Stormwater and Drainage

What We Do

Safely convey urban runoff to the Big Sioux River through storm sewers, open channel drainageways, and Best Management Practices (BMP’s) including in-stream storm water detention and retention basins that are in compliance with EPA regulations.

Division Summary

The City established a storm drainage fee in 1982 as a charge on real estate property to fund the operation, maintenance, and capital expense of the storm sewer and drainage system. This fee is based on lot area, runoff weighting factor, and unit financial charge. Proceeds from this fee are used to fund the various activities of Public Works personnel involved in drainage projects.

The storm drainage fee annually generates over $10 million in revenue to fund various City drainage projects. The City currently owns and maintains over 570 miles of storm sewer and drainage channels, approximately 200 detention and/or water quality ponds, and over 114 miles of sump pump collection pipe.

The Drainage System Cost Recovery (DSCR) continues to fund initiatives to design and construct regional Best Management Practices (BMP’s) while the Regional Detention Charge (RDC) provides the funds necessary to purchase real estate necessary for the construction of regional BMP’s. The DSCR and RDC are intended to provide the resources necessary for the construction of stormwater management facilities for new developments and significant redevelopments. 

Stormwater Hotline

Only Rain to Drain – Stormwater Awareness

The Big Sioux River provides great benefit to our community. Let’s do our part to keep this vital resource clean. Report illicit discharges to the City storm sewer at 605-367-8198.

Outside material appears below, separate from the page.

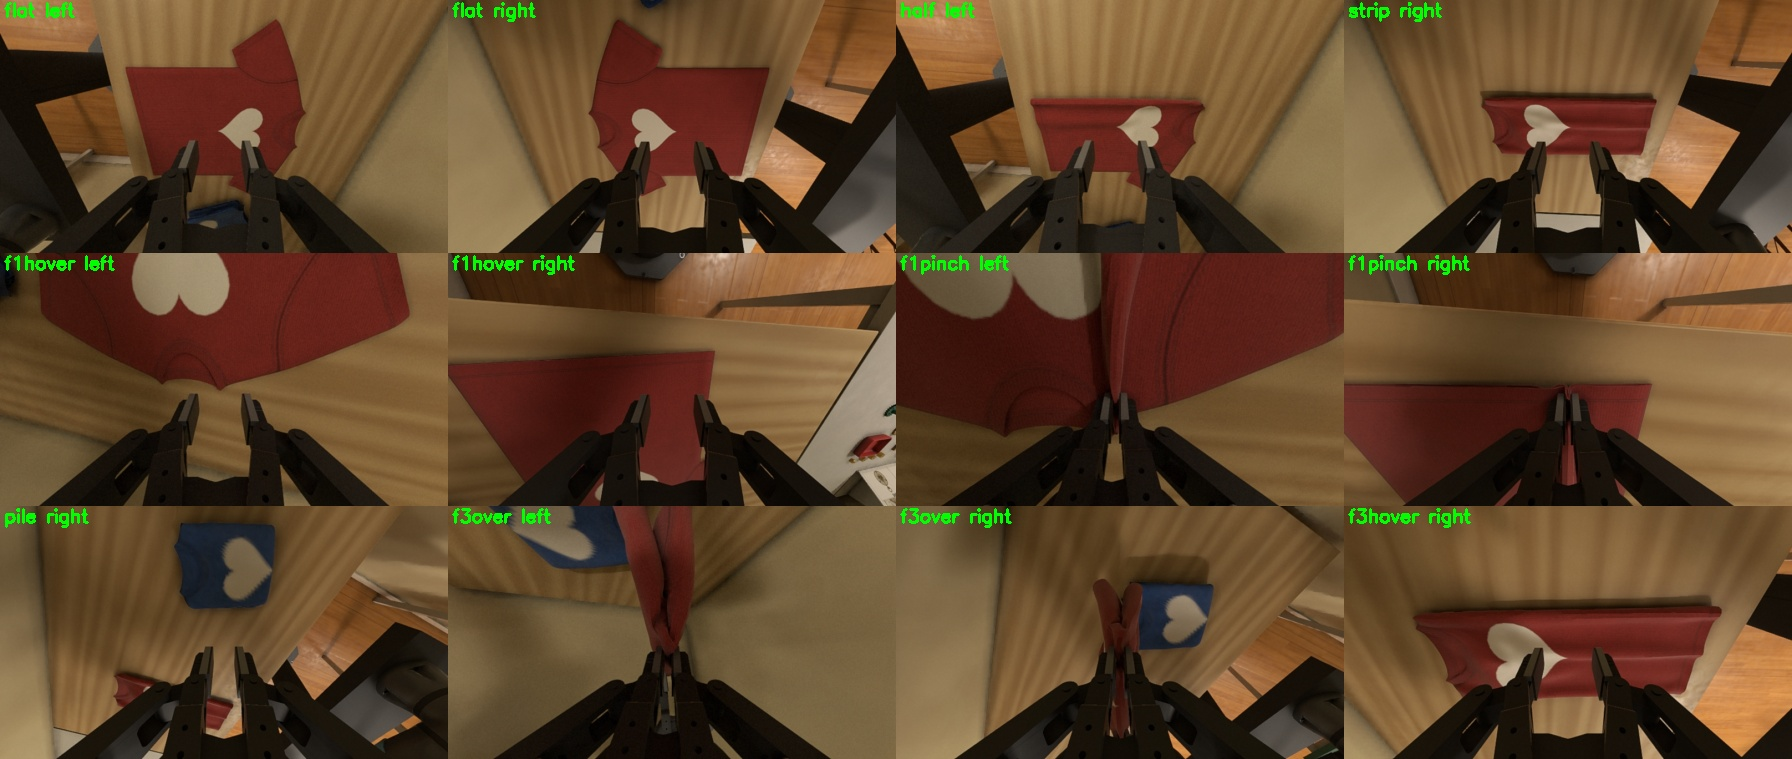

Only Rain to Drain – Stormwater Information and Helpful Hints

Active Projects

Inlet Rehab

Inlet Rehab at Various Locations

Each year, the City of Sioux Falls designs and bids a project to repair or replace damaged and outdated portions of the City’s storm sewer system. The storm sewer system is continuously inspected for deficiencies and maintenance needs. Based on these inspections, several improvements are designed and constructed annually. Work typically consists of replacing inlets and junction boxes, replacing concrete aprons, repairing storm sewer joints, and other miscellaneous storm sewer improvements.

Sump Pump Collection System Retrofit

Sump Pump Collection System Retrofit

To remove nuisance sump pump discharge in existing neighborhoods, the City may install a collection system. The collector pipes are directional bored between the curb and sidewalk to minimize yard disturbance.  The homeowners creating the nuisance discharge will be required to connect their hose to the system.  City Engineering determines the neighborhoods for improvement based on the amount of nuisance and petitioning signatures.